Submitted to: ASAE Annual International Meeting
Publication Type: Proceedings
Publication Acceptance Date: 7/17/2005
Publication Date: 7/17/2005
Citation: Nangia, V., Gowda, P., Mulla, D.J., Kuehner, K. 2005. Evaluation of predicted long-term water quality trends to changes in N fertilizer management practices for a cold climate. In: American Society of Agricultural Engineers Annual International Meeting Technical Papers, July 17-20, 2005, Tampa, Florida. Paper Number 052226. 2005 CDROM.
Interpretive Summary: The Minnesota River Basin, with more than 30 percent of its crop land artificially drained, has been identified as one of several relatively high contributors of nitrogen into the Mississippi River. The Mississippi River/Gulf of Mexico Watershed Nutrient Task Force set a coastal goal of reducing areal extent of hypoxia in the Gulf to 5,000 sq. km. by 2015. They estimated that this would require a 30 percent reduction in nitrogen discharges from the Mississippi and Atchafalaya Rivers to the Gulf. A modeling study was conducted to evaluate the reductions in nitrate losses possible with several alternative nutrient management practices on a small agricultural watershed in south-central Minnesota. Simulated results indicated that the recommended reduction in nitrate losses can be achieved just by switching the timing of fertilizer application for fall to spring.
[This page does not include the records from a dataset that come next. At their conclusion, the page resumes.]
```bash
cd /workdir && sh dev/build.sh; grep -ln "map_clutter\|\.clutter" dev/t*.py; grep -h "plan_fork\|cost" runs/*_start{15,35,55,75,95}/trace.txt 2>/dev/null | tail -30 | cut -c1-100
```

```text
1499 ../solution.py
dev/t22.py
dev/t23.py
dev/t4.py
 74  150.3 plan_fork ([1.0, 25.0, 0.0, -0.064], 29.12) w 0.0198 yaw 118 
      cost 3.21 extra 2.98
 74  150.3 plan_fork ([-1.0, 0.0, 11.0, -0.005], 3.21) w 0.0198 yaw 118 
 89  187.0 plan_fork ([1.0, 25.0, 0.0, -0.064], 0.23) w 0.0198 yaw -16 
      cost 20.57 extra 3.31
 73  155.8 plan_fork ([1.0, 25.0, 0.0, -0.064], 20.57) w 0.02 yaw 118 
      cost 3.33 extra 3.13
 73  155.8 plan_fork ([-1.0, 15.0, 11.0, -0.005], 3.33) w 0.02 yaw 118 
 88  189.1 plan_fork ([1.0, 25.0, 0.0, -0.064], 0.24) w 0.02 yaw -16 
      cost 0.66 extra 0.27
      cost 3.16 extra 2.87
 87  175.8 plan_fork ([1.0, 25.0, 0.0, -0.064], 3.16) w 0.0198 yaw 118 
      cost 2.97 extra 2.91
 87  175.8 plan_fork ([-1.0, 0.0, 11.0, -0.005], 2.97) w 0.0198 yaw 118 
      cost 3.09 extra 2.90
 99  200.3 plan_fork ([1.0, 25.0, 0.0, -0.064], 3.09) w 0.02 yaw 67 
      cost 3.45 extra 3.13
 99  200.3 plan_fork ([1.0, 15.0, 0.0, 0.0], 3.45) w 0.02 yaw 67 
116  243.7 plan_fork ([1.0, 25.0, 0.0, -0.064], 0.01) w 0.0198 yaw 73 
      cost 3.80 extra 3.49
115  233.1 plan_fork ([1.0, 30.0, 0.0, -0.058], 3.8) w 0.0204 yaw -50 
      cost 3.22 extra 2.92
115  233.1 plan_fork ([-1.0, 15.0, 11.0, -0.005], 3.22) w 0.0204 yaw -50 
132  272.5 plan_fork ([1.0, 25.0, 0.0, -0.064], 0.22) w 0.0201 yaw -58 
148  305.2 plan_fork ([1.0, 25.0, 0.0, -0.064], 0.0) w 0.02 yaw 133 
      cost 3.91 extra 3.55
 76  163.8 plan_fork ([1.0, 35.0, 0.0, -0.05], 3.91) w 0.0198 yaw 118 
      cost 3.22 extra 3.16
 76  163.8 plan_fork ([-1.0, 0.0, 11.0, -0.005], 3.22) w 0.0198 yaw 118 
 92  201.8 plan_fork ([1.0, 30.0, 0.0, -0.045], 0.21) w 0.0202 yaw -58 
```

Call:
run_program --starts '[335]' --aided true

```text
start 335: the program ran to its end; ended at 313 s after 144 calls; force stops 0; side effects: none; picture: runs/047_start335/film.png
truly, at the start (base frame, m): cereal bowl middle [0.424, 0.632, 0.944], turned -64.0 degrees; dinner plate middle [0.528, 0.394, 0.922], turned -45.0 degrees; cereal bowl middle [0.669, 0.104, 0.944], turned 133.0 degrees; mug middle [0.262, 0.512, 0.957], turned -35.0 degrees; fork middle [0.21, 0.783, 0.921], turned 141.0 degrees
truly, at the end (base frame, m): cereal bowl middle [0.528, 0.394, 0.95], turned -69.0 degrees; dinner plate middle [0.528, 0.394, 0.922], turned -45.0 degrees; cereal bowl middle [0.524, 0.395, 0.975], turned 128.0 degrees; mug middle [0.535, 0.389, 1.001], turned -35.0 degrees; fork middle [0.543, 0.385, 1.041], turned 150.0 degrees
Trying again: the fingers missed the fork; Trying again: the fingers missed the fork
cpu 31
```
Technical Abstract: Objectives of this study were to calibrate and validate a water quality model for monthly flow and NO3-N losses, and evaluate a set of alternative nutrient management practices to reduce NO3-N losses in an agricultural watershed. A dynamic watershed scale spatial modeling approach that uses ADAPT, a field scale model and GIS was calibrated to predict monthly flow and NO3-N losses from a sub-watershed of Seven Mile Creek in south-central Minnesota. It is a 4029-ha watershed with over 85% of the total area under agriculture. Calibration and validation of the model were done using monitoring data from 2000-2002 and 2003-2004, respectively. For the calibration period, the model predicted mean monthly flow and NO3-N losses of 0.38 m3/s and 4.04 kg/ha, respectively, against measured flow and NO3-N losses of 0.48 m3/s and 3.77 kg/ha, respectively. For the validation period, the predicted mean monthly flow and NO3-N losses were 0.29 m3/s and 2.93 kg/ha, respectively, against measured flow and NO3-N losses of 0.18 m3/s and 1.37 kg/ha, respectively. Long-term simulations were made for a wide range of climatic conditions between 1955 and 2004 to evaluate the effects of fertilizer management practices on the NO3-N losses. A 35% reduction in NO3-N losses was observed when application rate and timing were changed from a fall application of 179.3 kg/ha to a spring application of 112 kg/ha.